Aliens don't cause crop circles. That's Chuck Norris playing with his cereal.
Actually, Chuck Norris died 20 years ago. Death just hasn't had the courage to tell him yet.
Chuck Norris has to use a stunt double for crying scenes.
The manhattan project was an attempt to reproduce the power of Chuck Norris roundhouse kick. It failed.
The original title for Alien vs. Predator was Alien and Predator vs. Chuck Norris. The movie was cancelled shortly after it's production. No one would pay good money to see a movie 9 seconds long.

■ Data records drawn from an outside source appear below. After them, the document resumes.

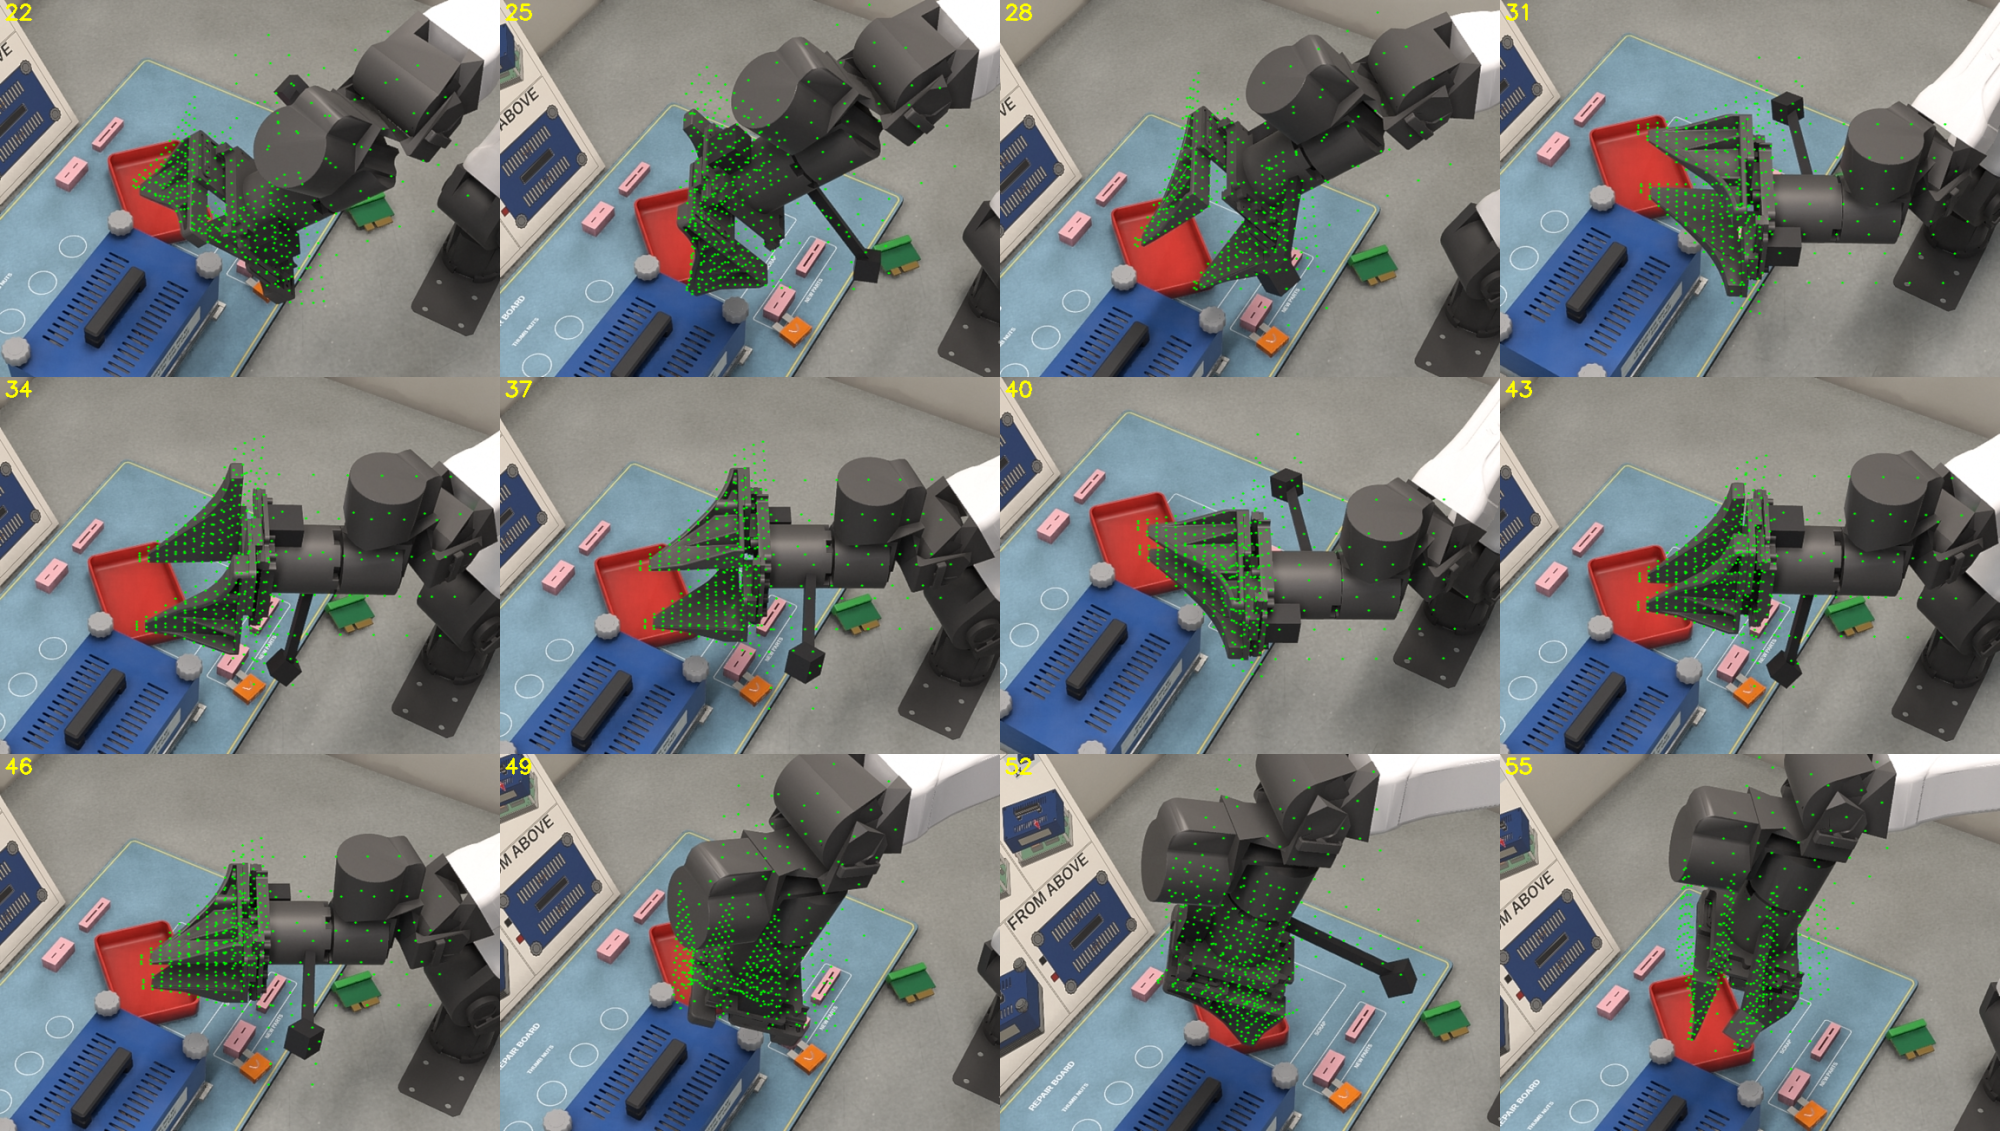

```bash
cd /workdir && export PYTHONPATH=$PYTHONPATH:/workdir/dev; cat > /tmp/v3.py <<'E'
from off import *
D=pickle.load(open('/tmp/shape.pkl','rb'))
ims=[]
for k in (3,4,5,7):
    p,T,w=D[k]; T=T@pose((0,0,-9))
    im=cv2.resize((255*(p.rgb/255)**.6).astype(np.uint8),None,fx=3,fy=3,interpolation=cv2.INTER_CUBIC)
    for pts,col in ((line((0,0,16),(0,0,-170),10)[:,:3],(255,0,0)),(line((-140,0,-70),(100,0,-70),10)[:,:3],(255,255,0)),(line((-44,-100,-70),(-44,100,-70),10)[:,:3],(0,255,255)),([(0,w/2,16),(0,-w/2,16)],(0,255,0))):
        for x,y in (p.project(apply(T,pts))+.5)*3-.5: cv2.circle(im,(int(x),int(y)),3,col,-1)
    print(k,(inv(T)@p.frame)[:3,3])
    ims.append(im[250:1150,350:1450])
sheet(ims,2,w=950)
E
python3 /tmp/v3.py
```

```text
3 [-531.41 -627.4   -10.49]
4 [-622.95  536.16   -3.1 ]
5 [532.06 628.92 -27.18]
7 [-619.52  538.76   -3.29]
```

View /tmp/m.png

Chuck Norris does not sleep. He waits.
Chuck Norris doesn't read. He stares the books down until he gets the information he needs.
Chuck Norris once roundhouse kicked a guy so hard, his kick went back in time and killed Amelia Earhart as she was flying over the pacific ocean.
Don't mess with chuck norris, or, in other words, don't F**k with Chuck.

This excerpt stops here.